2014年3月18日火曜日

手でくり抜いていました


カンボジアのお線香立てをしまおうとして、


ふと中を見たら、あれっ、轆轤で引かずに、手でくり抜いています。


蓋の方も手彫りです。


外側は、横にして上下を留めておいて轆轤で挽いてありますが、それを二つに切って、本体と蓋とを加工するときにも、削らない方の片側だけを留めて挽くという手があります。
蓋の方は、先が細くなっているので、一点で留めるには別の技術が要りますが、できないものではありません。

ここまで書いて、ふとインドの紅粉を入れる、轆轤挽きの蓋ものを思い出しました。紅粉入れの内側はどうなっているのだろう?
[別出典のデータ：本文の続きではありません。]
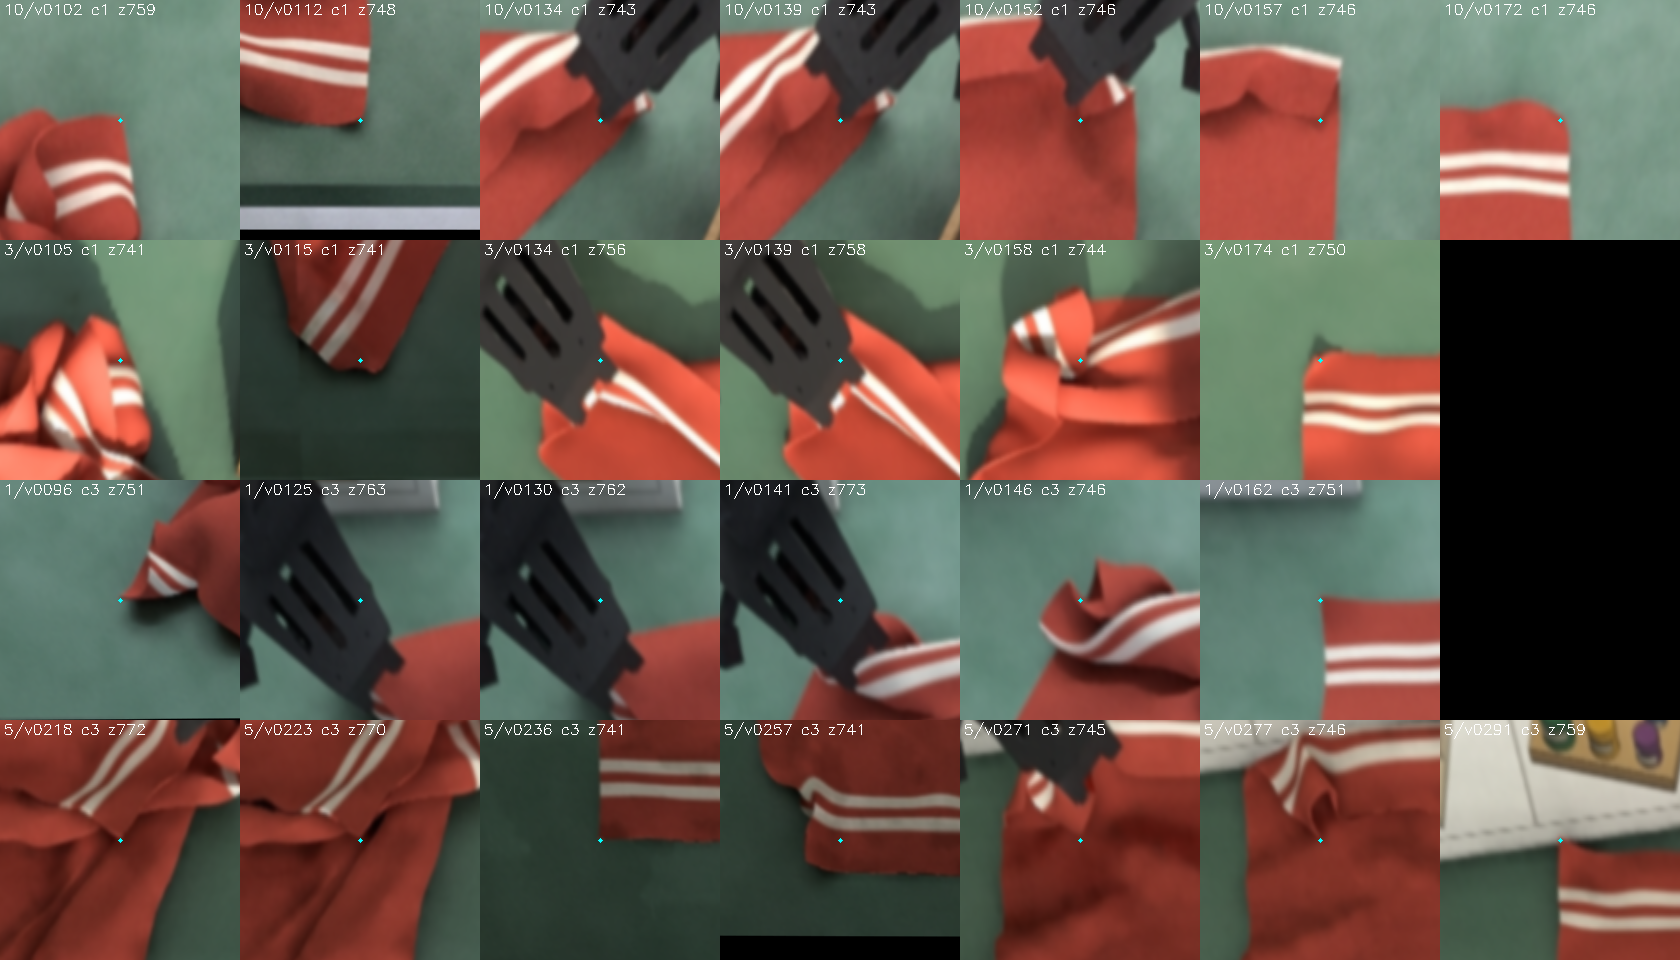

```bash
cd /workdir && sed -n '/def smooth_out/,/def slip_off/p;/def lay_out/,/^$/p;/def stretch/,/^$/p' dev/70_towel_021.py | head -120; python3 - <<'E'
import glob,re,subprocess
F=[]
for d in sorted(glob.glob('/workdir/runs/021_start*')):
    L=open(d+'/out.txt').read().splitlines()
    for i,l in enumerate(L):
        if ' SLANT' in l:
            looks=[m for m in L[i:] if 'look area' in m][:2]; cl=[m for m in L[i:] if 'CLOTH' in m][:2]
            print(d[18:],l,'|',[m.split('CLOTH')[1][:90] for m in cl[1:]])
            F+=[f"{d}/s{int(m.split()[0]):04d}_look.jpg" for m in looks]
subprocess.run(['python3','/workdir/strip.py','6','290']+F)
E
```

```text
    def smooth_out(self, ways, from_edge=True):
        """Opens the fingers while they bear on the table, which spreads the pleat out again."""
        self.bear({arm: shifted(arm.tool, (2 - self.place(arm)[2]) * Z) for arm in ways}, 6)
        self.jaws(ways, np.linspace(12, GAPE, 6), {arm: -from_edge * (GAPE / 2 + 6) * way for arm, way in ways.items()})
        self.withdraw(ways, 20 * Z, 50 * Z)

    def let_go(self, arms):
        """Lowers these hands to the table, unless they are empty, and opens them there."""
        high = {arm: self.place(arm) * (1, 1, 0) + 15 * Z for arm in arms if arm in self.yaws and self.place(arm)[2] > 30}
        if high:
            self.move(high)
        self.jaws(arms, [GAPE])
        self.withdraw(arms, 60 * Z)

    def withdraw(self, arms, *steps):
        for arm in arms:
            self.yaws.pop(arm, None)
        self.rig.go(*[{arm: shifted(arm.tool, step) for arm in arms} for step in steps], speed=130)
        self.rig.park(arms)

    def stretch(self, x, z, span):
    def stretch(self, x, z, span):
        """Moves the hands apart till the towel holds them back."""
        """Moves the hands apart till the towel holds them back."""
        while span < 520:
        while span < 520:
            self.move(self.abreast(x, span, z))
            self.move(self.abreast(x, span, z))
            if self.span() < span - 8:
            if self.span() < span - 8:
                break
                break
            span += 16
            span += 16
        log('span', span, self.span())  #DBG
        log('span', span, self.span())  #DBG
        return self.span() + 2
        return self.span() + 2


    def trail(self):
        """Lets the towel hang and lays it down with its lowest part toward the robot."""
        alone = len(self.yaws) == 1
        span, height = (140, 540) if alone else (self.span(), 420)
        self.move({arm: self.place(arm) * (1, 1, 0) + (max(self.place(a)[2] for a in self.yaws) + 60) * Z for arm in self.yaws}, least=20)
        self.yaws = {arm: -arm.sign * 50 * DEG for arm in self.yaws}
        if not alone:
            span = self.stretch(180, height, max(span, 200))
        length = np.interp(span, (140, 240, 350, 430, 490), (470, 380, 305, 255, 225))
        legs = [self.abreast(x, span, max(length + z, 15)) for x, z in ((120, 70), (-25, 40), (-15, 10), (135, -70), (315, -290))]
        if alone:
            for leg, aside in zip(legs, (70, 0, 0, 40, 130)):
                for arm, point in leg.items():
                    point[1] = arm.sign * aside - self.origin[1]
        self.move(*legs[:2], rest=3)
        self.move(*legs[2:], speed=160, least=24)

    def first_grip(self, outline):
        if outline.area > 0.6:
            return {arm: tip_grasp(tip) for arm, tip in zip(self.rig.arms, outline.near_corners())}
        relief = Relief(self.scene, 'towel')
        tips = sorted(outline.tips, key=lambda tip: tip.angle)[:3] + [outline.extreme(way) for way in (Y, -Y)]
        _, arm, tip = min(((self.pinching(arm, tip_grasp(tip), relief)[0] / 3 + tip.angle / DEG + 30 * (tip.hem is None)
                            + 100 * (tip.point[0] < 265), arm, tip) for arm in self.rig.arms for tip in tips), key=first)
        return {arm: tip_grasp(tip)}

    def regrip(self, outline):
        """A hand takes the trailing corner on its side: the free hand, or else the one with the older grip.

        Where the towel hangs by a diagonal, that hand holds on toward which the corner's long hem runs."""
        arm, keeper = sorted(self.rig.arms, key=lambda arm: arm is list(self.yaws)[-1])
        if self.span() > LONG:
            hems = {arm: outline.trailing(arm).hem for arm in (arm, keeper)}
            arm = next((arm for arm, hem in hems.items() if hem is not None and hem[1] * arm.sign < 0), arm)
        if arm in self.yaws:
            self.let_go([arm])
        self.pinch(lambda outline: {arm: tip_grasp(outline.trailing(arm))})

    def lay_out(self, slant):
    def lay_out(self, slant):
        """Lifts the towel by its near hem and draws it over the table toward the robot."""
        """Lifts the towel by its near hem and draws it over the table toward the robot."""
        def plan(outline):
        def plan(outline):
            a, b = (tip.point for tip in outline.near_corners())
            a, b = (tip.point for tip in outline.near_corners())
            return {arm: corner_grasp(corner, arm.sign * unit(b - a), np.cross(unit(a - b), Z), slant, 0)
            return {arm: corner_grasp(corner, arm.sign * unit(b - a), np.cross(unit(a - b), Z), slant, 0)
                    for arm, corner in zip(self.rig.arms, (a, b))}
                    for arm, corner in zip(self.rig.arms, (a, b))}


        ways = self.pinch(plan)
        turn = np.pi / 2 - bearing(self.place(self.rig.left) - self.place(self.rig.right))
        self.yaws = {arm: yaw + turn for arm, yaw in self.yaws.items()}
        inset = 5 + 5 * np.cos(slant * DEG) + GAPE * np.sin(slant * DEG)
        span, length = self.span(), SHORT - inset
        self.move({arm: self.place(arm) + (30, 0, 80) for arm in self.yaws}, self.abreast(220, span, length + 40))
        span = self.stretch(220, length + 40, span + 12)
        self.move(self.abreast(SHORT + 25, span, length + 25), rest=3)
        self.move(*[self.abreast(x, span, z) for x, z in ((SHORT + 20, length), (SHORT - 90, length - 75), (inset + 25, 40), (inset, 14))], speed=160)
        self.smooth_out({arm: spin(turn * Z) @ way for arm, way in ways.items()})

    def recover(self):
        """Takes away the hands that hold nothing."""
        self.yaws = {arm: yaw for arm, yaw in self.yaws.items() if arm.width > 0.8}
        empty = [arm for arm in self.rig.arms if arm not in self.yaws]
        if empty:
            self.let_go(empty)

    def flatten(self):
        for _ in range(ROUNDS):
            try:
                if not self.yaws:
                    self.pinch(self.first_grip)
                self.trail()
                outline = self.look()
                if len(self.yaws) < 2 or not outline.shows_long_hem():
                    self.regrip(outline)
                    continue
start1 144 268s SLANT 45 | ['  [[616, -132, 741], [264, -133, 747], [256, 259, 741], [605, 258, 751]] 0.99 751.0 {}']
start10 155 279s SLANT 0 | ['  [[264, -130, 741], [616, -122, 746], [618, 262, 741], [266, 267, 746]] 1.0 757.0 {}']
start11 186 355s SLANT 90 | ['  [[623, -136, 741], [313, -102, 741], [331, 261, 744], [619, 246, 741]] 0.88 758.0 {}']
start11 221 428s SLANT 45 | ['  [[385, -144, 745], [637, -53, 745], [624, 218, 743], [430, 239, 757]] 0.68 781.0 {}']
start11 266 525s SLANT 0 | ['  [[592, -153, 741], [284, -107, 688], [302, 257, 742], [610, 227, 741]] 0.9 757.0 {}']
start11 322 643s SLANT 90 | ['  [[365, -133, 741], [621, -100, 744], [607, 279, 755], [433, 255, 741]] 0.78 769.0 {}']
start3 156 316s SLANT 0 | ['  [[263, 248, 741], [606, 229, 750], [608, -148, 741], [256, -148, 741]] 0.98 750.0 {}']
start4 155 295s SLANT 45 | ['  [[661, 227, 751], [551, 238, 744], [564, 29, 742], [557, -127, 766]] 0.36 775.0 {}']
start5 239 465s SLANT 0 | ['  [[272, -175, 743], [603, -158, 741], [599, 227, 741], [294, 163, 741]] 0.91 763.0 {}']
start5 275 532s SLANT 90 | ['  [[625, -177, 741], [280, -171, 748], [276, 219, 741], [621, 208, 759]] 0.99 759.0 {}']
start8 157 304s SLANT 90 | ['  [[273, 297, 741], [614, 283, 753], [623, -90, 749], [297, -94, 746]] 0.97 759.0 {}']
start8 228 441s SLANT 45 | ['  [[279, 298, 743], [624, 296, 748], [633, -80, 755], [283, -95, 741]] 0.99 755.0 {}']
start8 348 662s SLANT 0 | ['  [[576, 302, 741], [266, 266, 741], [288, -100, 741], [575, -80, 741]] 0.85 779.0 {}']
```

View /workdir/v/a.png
二つを結びつけて考えたことがありませんでしたが、インドの紅粉入れを見ると、カンボジアのお線香立てに似ていなくもありません。
お線香立てをつくりだした人は、もしかしたらその昔、インドの赤粉入れからインスピレーションを受けたものでしょうか?
もっとも、カンボジアにヒンドゥーの影響が及んだのは、アンコールワットの時代、千年も前のことです。


その紅粉入れは、蓋の内側も挽いた跡がありました。

カンボジアのお線香立ての内側が手でくり抜かれているのが、轆轤の技術的な問題ではないのだったら、手でくり抜いたのは何か理由があってのことだったのでしょうか?
あるいは、レリーフなど、カンボジアの人たちは木工に関しては手間暇を厭わないので、私が想像するほどの手間ではなく、朝飯前だったのかもしれません。

カンボジアの木工品の色は、赤、黒、金などですが、骨董市場で見かけたお線香立てだけは、どれもカラフルでした。
 

並べてみると、やっぱり似ています。